The first race run at Longchamp was on Sunday 27 April 1857, in front of a massive crowd. The Emperor Napoleon III and his wife Eugénie were present, having sailed down the Seine River on their private yacht to watch the third race. Until 1930, many Parisians came to the track down the river on steamboats and various other vessels, the trip taking around an hour to the Pont de Suresnes. The royal couple joined Prince Jérôme Bonaparte and his son Prince Napoleon in the Royal Enclosure alongside the Prince of Nassau, Prince Murat and the Duke of Morny, an avid racegoer. Non-aristocratic members of the upper classes were not permitted into the Royal Enclosure and had to be content with watching from their barouche carriages on the lawn.
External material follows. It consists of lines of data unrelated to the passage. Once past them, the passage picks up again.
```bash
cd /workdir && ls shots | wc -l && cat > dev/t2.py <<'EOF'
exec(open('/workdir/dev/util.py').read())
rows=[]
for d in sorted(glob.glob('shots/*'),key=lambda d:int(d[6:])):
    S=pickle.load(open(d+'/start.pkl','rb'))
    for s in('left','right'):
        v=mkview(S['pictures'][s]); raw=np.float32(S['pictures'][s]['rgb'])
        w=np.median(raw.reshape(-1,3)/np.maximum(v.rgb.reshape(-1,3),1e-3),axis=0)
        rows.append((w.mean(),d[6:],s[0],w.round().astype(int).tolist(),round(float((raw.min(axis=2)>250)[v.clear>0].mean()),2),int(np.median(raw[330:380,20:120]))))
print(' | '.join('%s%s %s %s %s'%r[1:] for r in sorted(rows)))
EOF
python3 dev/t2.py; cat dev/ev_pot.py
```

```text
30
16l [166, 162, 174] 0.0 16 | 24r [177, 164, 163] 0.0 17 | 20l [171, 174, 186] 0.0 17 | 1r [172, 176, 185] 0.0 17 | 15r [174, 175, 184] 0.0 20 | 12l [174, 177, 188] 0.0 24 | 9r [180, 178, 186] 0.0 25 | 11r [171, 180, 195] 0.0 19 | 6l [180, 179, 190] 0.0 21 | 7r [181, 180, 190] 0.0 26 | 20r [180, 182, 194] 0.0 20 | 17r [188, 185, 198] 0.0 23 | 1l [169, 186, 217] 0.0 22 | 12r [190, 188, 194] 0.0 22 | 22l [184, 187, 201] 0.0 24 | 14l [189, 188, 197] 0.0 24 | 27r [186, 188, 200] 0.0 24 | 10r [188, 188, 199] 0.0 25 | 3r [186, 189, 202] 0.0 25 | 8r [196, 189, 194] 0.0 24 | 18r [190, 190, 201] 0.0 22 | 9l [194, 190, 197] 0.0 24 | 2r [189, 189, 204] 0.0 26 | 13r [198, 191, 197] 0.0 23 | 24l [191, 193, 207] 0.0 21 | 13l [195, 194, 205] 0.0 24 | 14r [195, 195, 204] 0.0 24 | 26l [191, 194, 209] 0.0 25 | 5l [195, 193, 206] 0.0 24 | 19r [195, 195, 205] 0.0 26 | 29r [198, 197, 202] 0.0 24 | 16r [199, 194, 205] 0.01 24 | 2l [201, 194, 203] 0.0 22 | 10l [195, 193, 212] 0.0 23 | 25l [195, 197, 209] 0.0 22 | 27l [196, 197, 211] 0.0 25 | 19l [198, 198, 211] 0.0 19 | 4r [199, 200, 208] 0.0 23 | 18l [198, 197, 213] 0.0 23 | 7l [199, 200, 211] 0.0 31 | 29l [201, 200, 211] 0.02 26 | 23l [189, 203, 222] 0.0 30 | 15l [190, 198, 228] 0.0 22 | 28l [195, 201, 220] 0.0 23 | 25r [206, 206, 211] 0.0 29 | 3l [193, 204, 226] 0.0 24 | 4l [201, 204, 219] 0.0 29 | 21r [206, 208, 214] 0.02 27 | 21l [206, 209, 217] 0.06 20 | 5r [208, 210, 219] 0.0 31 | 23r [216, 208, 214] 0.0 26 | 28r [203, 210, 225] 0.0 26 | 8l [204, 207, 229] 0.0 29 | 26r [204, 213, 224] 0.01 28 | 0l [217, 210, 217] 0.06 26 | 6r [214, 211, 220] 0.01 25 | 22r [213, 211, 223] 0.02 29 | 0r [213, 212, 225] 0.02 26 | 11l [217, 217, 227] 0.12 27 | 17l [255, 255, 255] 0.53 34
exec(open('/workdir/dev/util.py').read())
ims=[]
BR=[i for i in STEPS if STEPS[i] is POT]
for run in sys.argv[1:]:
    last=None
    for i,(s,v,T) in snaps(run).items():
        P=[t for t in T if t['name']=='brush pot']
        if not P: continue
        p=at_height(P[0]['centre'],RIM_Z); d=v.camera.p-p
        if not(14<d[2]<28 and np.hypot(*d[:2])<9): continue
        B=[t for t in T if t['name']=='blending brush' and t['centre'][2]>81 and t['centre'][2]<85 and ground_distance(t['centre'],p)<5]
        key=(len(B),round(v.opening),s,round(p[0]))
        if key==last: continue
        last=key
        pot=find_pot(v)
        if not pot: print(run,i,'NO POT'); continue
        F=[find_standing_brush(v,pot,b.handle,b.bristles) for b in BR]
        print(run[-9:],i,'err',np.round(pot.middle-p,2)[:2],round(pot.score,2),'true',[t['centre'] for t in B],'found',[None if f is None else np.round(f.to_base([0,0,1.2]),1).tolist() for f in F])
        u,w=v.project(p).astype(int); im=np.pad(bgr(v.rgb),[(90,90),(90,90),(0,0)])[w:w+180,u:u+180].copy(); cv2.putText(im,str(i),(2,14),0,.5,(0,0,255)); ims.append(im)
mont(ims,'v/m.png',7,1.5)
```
A number of prominent artists have painted horse racing scenes at Longchamp, including the one seen here by Édouard Manet in 1867, and another four years later by Edgar Degas titled Race Horses at Longchamp.

Racing continued during World War II.

==Events venue==
Longchamp hosts the annual Solidays music festival, which takes place in late June, as well as the Lollapalooza Paris festival, which occurs annually in mid-July.

The Rolling Stones performed at Longchamp on 30 June and 1 July 1995 during their Voodoo Lounge Tour, and they played again on 23 July 2022 as part of their Sixty Europe Tour.